EVERETT -- Two-and-a-half years ago, a 25-foot stroll left Melissa LaGrant wheezing. The 5-foot-6-inch securities attorney, who weighed 375 pounds, had high blood pressure. She was borderline diabetic. When she traveled on business trips, she couldn't squeeze into her airplane seat.
Two Saturdays ago, LaGrant, now 200 pounds slimmer, spent her day in the parking lot of Wonderland Greyhound Park, charging through, among other activities, an event whose designation defines its difficulty: the death medley.
The 32-year-old LaGrant, competing in her first Massachusetts State Strongman/Strongwoman Championships, flipped a 350-pound tire three times, walked with a 165-pound bar in each hand, then lugged a 185-pound granite slab -- appropriately shaped like a tombstone -- for 25 feet, dropping the stone in triumph after completing the three-stage event. In what she considered her first sporting event ever, LaGrant took first place in the women's heavyweight division (140 pounds and above), qualifying for next year's national tournament.

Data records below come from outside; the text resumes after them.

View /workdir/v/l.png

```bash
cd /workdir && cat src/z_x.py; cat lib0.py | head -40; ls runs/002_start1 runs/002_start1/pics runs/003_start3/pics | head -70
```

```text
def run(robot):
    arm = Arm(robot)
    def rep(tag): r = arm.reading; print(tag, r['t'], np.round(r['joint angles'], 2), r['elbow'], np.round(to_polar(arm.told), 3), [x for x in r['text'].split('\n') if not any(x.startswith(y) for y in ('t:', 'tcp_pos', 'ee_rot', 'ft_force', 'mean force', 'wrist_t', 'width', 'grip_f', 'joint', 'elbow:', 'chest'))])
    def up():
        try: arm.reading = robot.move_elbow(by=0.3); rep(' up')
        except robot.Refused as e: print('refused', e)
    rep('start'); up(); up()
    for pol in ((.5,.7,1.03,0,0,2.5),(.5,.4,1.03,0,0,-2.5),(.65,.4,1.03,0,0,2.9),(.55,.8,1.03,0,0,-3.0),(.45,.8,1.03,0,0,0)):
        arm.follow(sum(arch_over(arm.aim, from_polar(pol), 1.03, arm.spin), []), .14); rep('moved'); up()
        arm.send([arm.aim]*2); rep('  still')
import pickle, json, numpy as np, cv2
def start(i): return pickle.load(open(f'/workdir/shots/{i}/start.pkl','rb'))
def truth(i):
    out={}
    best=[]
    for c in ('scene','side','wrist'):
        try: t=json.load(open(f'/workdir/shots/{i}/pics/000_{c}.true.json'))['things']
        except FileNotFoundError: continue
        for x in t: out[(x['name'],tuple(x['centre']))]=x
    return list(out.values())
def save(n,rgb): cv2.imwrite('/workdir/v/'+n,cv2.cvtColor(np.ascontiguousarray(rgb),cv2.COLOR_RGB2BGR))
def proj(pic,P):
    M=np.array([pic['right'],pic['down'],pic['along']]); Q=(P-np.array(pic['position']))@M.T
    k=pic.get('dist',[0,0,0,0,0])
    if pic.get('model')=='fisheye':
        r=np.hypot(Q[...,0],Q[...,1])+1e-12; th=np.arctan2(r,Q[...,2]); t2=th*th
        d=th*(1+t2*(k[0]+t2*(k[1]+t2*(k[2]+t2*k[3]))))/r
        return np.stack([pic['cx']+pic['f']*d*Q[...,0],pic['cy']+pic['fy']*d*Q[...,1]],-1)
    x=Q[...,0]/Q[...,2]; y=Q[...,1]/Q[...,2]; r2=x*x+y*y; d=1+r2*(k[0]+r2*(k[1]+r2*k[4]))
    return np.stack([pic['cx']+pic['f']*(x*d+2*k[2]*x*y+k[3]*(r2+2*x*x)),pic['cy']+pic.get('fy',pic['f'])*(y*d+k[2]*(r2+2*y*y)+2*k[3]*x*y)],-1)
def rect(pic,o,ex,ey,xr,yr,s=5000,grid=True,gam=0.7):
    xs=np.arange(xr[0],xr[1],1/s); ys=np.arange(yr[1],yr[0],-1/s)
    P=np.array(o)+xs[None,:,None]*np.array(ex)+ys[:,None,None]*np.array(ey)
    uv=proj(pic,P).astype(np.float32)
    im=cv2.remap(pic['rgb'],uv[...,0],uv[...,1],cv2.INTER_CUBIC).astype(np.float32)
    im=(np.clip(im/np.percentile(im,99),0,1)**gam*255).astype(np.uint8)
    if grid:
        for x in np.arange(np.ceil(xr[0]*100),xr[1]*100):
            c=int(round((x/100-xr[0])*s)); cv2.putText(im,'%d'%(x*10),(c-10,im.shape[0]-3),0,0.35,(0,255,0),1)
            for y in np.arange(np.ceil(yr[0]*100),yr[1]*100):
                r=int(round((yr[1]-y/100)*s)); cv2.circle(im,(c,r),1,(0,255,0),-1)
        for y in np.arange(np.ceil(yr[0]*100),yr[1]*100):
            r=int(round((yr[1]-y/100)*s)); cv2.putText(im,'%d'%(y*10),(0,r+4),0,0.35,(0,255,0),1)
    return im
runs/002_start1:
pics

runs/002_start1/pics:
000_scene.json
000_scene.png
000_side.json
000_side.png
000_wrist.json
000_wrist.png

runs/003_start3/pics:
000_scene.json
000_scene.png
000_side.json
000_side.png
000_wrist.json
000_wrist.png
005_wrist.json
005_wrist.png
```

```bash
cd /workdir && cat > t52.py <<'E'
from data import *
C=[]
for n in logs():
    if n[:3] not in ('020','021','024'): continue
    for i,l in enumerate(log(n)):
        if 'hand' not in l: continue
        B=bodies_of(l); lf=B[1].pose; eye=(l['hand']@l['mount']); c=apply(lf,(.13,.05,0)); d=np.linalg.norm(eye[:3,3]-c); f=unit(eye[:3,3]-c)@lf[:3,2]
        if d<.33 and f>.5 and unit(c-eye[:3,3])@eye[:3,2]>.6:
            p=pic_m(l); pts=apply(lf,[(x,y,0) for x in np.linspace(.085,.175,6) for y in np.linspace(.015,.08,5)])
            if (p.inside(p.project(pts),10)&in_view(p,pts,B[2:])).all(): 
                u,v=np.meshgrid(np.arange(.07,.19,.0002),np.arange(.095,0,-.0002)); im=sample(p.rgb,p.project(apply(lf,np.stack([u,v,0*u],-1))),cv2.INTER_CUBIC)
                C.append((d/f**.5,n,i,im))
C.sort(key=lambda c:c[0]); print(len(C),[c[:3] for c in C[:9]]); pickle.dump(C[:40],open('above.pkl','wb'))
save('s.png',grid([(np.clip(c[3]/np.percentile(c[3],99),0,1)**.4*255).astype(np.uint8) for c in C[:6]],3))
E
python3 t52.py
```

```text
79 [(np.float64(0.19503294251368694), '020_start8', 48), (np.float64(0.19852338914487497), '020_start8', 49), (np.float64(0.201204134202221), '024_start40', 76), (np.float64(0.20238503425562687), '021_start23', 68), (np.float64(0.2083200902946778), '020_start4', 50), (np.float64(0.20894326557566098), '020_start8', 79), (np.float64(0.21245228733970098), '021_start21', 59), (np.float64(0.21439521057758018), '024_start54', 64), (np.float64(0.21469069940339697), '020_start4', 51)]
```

''She's by far my biggest success story," said Dave Memont, LaGrant's trainer at
LaGrant is one of several women training at the gym whose backgrounds and professions belie their Hulk-like abilities. Jane Stabile is a 52-year-old enrolled agent from Wayland. Thirty-six-year-old Diann Smothers is a librarian at Northeastern University. Stabile, a powerlifter, set master's world records (45 and older) last Saturday at the American World Powerlifting Congress championships by squatting 314.5 pounds and dead-lifting 331.5 pounds. On the same day, Smothers took fifth place and set two personal records at the North American Strongman Nationals, dead-lifting 245 pounds and lifting a 90-pound log four times in the log clean and press event.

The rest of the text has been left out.